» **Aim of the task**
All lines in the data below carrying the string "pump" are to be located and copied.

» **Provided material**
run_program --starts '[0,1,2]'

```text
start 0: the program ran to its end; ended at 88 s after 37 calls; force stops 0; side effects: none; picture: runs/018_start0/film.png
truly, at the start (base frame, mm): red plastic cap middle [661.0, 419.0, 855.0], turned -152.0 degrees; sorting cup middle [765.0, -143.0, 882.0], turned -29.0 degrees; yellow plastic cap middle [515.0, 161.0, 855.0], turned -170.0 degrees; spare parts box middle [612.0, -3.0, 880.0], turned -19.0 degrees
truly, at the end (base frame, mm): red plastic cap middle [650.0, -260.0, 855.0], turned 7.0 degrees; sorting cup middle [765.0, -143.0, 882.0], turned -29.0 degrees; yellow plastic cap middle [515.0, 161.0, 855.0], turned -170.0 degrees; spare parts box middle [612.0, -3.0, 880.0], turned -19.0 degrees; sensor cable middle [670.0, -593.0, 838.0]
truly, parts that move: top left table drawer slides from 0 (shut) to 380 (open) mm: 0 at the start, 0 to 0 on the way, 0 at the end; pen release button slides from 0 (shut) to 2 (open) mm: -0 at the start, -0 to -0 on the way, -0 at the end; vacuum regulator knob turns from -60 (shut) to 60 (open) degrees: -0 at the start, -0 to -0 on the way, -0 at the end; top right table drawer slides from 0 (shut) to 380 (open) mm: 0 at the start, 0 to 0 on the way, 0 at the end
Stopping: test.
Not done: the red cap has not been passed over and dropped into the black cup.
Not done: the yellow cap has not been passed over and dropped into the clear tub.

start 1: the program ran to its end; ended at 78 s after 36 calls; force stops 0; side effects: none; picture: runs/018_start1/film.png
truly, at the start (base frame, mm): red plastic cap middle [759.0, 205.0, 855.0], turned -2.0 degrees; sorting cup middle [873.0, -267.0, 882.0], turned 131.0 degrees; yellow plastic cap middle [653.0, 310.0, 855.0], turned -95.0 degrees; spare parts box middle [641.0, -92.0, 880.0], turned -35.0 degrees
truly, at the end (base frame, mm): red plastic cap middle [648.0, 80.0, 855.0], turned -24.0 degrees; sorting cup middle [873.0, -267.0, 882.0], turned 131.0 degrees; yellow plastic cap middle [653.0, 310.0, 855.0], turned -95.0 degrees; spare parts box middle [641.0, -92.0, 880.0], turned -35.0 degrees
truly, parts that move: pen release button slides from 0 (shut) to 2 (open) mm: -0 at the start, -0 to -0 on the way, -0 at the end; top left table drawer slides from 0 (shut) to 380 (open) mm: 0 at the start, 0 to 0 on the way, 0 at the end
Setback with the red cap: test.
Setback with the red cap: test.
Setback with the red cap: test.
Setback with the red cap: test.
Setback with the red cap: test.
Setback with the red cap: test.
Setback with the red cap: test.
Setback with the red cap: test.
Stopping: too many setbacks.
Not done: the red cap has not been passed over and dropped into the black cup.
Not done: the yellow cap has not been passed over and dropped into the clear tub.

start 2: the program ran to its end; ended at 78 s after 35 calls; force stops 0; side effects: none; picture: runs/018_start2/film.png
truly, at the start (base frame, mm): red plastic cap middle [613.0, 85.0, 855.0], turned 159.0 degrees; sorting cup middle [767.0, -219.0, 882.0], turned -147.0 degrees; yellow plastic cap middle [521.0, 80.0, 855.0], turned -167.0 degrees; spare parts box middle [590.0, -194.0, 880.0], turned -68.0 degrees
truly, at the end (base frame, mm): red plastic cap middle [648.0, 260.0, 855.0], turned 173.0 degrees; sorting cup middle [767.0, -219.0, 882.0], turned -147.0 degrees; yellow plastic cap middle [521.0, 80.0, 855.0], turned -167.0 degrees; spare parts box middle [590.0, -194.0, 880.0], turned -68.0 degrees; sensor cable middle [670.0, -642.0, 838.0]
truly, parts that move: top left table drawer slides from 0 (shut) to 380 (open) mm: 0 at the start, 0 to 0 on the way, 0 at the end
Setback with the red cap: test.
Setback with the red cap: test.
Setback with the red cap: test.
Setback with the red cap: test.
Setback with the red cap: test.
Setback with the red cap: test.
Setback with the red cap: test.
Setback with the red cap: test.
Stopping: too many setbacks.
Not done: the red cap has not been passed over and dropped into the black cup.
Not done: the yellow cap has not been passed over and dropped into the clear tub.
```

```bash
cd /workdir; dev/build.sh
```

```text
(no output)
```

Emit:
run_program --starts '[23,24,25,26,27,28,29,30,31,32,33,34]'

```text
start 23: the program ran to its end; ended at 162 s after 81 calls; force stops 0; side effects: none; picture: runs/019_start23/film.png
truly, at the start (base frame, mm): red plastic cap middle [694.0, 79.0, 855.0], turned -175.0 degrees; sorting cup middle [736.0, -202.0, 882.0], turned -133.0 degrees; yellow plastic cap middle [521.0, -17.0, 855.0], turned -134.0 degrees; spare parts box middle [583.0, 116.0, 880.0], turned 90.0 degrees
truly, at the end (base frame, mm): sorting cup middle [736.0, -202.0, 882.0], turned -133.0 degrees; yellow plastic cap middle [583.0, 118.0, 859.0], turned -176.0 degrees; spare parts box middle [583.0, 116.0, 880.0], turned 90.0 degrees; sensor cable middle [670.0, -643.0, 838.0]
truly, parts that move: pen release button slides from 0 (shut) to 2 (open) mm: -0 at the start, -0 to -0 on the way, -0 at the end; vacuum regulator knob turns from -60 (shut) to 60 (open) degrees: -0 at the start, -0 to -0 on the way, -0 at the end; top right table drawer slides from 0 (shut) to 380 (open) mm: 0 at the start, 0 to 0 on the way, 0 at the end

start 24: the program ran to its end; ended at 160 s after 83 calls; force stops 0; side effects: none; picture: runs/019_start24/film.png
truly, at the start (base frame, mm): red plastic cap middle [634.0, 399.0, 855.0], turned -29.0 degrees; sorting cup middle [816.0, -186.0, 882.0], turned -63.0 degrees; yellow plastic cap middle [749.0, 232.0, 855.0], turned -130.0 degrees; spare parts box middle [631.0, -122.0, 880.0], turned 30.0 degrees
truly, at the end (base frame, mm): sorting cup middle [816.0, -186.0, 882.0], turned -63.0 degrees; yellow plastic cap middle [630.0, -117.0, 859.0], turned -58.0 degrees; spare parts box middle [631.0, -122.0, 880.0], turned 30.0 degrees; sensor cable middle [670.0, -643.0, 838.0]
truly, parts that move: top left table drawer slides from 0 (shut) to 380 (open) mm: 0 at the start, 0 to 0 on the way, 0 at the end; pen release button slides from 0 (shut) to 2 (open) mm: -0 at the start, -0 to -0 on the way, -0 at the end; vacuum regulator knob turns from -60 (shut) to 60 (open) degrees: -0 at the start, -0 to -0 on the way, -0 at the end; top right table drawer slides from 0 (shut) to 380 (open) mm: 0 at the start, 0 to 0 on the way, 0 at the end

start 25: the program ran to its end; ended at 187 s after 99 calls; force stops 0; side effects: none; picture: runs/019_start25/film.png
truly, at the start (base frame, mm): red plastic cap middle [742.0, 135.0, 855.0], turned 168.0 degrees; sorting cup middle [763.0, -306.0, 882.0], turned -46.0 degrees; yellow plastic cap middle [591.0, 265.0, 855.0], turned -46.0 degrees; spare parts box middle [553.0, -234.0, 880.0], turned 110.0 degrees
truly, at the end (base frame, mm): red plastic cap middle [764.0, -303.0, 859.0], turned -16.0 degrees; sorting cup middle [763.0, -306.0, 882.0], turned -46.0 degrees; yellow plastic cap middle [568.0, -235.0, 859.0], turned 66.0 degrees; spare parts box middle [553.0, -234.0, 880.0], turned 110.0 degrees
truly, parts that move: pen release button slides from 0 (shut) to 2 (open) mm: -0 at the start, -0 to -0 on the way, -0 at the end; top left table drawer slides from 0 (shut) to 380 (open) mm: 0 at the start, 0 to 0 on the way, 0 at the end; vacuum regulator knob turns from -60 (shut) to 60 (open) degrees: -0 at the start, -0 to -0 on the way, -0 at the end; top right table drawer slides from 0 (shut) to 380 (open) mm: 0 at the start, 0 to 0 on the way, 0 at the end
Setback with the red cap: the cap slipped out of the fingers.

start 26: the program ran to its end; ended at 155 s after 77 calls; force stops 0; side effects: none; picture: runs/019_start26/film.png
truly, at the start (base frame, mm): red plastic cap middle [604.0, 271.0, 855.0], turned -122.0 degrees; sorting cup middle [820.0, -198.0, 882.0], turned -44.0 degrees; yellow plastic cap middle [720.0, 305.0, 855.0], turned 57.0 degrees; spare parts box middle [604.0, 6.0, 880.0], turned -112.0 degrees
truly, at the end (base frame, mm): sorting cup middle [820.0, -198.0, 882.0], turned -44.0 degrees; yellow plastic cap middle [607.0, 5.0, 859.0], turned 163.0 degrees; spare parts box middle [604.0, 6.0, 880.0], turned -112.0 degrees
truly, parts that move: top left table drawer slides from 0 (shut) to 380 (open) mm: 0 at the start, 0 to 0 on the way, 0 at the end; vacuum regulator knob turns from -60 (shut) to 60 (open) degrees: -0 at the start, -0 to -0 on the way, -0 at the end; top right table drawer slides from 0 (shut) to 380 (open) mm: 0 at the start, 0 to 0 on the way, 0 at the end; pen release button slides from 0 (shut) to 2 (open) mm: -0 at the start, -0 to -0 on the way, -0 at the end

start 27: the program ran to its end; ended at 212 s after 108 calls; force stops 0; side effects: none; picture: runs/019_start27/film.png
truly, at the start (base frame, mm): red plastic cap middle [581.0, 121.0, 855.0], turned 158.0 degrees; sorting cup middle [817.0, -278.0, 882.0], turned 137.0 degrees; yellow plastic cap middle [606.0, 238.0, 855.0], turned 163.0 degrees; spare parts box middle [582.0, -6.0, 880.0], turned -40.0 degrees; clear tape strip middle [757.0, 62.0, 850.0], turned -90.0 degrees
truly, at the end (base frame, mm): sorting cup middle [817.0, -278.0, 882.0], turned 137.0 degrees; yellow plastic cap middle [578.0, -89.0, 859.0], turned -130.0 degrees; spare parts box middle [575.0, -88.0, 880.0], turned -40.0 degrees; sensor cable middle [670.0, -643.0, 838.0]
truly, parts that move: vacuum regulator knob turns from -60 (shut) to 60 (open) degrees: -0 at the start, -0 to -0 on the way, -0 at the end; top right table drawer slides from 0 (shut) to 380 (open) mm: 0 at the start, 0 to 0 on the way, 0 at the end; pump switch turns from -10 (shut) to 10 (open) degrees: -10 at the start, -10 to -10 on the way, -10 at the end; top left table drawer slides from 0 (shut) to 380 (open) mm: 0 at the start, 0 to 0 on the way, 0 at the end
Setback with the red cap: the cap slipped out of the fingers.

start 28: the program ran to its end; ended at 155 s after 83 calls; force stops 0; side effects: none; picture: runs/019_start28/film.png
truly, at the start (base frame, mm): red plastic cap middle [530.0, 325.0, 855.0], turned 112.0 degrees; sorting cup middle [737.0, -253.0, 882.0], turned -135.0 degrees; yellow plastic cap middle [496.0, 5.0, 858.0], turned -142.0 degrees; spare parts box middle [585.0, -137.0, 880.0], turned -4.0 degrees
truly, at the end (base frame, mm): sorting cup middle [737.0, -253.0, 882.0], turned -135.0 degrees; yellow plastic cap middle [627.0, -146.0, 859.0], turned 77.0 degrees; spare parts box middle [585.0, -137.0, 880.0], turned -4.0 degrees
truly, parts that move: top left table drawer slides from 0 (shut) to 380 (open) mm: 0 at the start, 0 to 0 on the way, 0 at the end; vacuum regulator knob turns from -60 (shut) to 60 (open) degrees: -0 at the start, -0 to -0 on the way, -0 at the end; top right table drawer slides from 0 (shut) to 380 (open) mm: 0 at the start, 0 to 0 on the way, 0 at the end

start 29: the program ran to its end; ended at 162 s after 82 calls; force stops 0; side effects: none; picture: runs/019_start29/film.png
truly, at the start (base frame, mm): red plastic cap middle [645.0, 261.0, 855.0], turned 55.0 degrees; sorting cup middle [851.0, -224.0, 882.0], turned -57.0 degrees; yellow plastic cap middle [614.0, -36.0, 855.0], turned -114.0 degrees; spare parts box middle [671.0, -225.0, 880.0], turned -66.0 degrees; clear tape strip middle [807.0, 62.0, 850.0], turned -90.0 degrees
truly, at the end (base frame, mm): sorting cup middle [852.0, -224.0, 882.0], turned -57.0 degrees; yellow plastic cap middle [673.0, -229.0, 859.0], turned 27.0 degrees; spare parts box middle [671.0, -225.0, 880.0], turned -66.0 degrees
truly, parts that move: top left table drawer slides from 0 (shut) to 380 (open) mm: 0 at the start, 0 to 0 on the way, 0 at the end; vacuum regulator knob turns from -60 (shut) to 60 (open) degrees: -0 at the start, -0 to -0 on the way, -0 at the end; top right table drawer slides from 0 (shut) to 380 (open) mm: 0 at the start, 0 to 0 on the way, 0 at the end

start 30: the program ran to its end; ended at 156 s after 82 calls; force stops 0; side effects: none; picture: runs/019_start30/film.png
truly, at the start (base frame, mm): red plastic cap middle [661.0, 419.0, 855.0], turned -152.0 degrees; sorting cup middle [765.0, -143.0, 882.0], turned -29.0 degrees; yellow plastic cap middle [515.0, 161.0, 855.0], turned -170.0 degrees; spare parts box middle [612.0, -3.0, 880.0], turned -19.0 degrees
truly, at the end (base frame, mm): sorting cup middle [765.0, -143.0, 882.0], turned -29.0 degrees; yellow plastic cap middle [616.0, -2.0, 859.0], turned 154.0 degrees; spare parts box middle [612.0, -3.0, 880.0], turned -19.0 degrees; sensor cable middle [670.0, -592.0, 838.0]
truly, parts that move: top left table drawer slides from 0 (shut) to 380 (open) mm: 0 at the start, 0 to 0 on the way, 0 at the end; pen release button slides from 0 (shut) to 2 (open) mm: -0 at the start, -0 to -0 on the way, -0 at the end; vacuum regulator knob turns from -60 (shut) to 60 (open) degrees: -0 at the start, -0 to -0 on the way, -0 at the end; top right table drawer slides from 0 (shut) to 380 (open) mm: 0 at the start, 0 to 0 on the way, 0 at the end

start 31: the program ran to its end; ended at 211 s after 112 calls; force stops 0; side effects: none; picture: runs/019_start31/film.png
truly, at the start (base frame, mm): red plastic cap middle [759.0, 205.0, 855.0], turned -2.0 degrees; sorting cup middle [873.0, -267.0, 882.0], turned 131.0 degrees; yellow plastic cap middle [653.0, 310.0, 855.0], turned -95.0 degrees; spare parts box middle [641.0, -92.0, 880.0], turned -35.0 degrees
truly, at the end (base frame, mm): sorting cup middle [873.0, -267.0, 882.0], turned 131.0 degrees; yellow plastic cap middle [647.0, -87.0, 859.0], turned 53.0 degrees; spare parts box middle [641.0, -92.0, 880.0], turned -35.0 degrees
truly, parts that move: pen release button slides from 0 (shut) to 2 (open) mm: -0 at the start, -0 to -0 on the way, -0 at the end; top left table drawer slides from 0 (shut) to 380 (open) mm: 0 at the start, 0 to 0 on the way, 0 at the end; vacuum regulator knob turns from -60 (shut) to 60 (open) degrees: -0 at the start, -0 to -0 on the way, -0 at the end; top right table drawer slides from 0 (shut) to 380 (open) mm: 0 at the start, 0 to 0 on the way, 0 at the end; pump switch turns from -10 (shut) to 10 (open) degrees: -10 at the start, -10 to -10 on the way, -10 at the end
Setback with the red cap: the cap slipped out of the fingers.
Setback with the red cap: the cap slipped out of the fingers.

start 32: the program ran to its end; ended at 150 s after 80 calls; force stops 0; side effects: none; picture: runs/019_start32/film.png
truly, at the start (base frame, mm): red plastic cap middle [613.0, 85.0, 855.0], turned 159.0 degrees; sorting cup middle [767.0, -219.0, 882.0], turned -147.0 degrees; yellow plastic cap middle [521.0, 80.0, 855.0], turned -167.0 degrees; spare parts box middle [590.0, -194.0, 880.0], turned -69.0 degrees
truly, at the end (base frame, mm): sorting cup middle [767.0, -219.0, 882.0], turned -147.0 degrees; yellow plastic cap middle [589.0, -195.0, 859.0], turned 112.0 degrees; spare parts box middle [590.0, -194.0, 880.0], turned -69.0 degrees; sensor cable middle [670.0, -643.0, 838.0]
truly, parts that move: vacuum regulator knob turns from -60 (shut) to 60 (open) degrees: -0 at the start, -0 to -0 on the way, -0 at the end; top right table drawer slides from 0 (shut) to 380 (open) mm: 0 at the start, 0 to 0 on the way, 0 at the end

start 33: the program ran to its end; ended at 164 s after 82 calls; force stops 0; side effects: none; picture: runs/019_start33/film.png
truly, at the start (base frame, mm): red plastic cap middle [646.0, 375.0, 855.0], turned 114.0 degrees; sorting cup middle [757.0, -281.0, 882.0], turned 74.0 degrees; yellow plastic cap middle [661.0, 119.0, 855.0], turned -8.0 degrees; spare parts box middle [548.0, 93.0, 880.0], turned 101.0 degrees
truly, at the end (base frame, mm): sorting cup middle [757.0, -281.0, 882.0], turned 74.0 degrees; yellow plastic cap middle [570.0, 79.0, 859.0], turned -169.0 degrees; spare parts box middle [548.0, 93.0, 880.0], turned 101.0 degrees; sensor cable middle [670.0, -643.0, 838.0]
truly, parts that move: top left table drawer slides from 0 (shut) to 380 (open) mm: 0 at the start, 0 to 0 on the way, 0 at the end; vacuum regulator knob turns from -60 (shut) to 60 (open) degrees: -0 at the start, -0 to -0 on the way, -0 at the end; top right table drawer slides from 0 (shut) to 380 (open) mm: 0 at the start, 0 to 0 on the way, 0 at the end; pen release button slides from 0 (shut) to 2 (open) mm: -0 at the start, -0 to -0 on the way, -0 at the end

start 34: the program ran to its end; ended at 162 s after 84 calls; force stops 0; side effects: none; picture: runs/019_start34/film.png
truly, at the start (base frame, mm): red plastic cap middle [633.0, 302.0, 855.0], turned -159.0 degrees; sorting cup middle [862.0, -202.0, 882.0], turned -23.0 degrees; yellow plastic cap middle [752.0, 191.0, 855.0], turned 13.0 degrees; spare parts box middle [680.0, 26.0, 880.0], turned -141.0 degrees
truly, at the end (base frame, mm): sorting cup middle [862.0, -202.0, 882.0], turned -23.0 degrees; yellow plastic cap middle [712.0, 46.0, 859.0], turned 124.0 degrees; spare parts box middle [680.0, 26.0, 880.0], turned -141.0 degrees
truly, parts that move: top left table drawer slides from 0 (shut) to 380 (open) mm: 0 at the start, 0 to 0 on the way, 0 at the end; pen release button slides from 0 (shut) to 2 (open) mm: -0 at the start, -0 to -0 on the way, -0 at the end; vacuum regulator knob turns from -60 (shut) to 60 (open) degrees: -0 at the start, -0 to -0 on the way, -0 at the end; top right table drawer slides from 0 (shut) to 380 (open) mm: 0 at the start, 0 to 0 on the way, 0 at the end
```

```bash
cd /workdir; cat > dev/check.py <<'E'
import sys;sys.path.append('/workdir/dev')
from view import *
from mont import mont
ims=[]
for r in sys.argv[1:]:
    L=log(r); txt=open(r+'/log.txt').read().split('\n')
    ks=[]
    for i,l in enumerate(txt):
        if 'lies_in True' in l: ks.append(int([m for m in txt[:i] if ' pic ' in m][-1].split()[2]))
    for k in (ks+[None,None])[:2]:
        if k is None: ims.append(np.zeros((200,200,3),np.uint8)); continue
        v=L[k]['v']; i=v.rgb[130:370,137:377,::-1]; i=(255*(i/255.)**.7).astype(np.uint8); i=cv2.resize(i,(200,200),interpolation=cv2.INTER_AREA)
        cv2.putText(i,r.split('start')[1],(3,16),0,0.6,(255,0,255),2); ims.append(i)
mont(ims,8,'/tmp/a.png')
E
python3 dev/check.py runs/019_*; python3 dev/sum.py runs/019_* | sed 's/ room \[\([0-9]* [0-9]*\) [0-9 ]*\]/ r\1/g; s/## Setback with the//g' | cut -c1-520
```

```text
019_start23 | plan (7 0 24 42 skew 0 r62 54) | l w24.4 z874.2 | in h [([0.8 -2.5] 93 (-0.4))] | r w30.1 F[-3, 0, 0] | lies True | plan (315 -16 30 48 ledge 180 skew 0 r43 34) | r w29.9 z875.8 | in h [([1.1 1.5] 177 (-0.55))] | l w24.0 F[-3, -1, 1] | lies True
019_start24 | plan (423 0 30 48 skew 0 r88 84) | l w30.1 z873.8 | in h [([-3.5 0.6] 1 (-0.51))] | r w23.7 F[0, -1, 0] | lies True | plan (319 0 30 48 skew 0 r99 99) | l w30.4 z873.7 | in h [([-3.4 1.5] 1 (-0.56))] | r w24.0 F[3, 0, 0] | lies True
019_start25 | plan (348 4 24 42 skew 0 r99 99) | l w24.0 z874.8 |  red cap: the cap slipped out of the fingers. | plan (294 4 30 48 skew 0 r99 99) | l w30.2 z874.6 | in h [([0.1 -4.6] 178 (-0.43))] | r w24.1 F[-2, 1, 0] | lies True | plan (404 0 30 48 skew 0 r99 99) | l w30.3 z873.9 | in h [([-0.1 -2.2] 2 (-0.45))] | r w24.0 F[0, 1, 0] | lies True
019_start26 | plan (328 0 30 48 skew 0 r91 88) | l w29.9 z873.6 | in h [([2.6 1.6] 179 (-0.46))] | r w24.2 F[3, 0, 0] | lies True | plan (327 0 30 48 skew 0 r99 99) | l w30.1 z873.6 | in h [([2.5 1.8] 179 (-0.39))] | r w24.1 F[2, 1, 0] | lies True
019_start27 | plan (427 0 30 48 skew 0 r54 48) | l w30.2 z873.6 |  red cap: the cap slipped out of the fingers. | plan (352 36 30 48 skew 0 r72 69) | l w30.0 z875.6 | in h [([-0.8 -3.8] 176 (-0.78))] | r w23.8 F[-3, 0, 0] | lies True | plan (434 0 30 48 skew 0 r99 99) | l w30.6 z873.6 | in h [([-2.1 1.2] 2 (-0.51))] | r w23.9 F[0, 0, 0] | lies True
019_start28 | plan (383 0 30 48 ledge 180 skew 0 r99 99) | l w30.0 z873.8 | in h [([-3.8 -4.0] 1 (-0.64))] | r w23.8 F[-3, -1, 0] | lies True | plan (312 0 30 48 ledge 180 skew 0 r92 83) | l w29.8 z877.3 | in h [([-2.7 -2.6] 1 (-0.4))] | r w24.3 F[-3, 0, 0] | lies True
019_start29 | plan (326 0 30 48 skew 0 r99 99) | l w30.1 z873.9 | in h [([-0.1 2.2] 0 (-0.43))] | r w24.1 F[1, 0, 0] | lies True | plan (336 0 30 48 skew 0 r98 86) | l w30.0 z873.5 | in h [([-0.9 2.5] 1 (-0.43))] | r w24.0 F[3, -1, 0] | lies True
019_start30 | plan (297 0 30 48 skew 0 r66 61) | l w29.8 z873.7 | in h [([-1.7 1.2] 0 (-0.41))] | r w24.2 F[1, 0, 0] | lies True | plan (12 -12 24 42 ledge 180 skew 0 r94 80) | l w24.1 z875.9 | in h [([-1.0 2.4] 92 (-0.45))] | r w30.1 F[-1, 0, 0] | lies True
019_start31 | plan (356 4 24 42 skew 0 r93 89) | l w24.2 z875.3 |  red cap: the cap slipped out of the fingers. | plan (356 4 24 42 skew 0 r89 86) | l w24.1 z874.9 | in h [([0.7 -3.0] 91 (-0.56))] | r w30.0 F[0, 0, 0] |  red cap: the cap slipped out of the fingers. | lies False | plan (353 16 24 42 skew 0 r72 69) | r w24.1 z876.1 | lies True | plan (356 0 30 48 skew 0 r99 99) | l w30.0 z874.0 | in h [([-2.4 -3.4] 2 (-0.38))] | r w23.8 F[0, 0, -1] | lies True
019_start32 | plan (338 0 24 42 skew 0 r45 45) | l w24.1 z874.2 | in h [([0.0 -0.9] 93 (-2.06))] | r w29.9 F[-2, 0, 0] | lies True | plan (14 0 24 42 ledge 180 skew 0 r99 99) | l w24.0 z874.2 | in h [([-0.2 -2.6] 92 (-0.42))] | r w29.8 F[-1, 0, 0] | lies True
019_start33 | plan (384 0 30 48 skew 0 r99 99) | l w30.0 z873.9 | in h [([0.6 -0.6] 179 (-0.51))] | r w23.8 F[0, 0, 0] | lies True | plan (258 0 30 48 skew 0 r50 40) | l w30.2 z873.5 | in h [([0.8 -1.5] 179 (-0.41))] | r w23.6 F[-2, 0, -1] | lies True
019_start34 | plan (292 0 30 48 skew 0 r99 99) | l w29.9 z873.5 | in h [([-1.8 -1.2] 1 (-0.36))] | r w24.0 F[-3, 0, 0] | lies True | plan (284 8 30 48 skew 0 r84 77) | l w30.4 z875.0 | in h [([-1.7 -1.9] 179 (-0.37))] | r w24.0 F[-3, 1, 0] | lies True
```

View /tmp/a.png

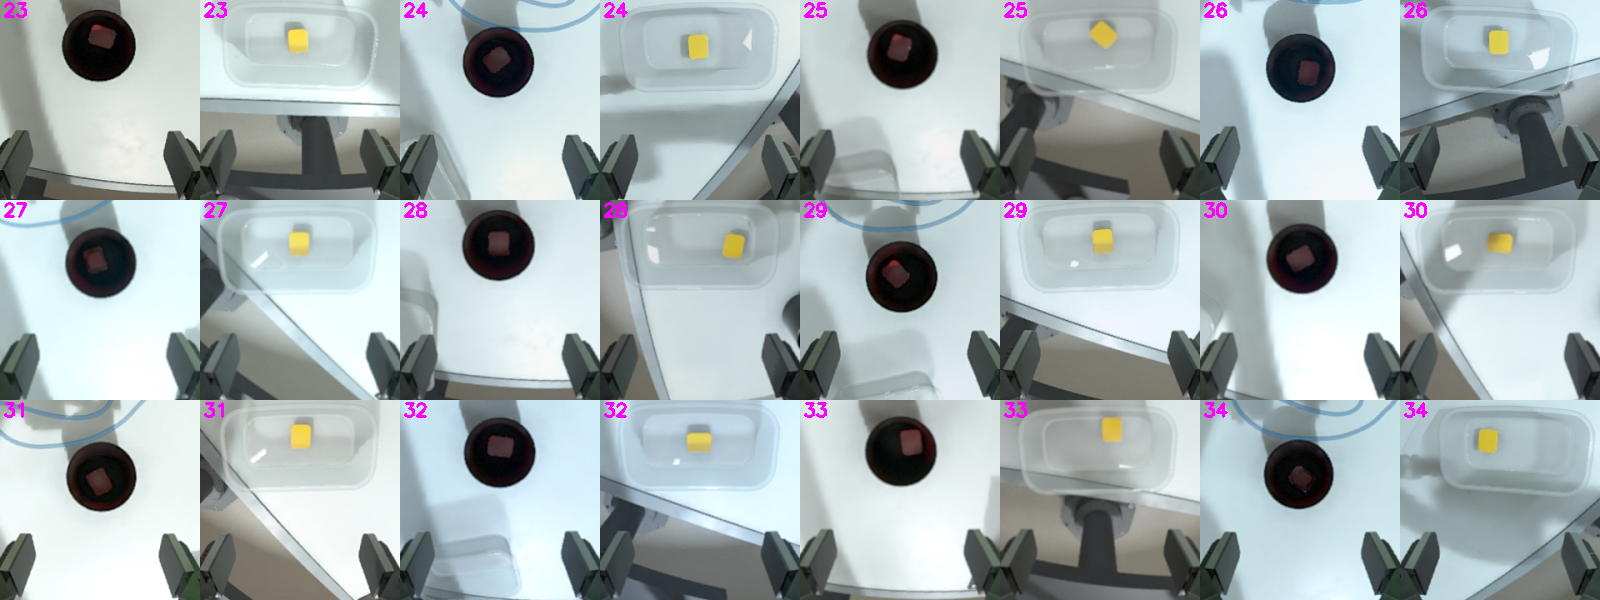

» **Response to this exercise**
truly, parts that move: vacuum regulator knob turns from -60 (shut) to 60 (open) degrees: -0 at the start, -0 to -0 on the way, -0 at the end; top right table drawer slides from 0 (shut) to 380 (open) mm: 0 at the start, 0 to 0 on the way, 0 at the end; pump switch turns from -10 (shut) to 10 (open) degrees: -10 at the start, -10 to -10 on the way, -10 at the end; top left table drawer slides from 0 (shut) to 380 (open) mm: 0 at the start, 0 to 0 on the way, 0 at the end
truly, parts that move: pen release button slides from 0 (shut) to 2 (open) mm: -0 at the start, -0 to -0 on the way, -0 at the end; top left table drawer slides from 0 (shut) to 380 (open) mm: 0 at the start, 0 to 0 on the way, 0 at the end; vacuum regulator knob turns from -60 (shut) to 60 (open) degrees: -0 at the start, -0 to -0 on the way, -0 at the end; top right table drawer slides from 0 (shut) to 380 (open) mm: 0 at the start, 0 to 0 on the way, 0 at the end; pump switch turns from -10 (shut) to 10 (open) degrees: -10 at the start, -10 to -10 on the way, -10 at the end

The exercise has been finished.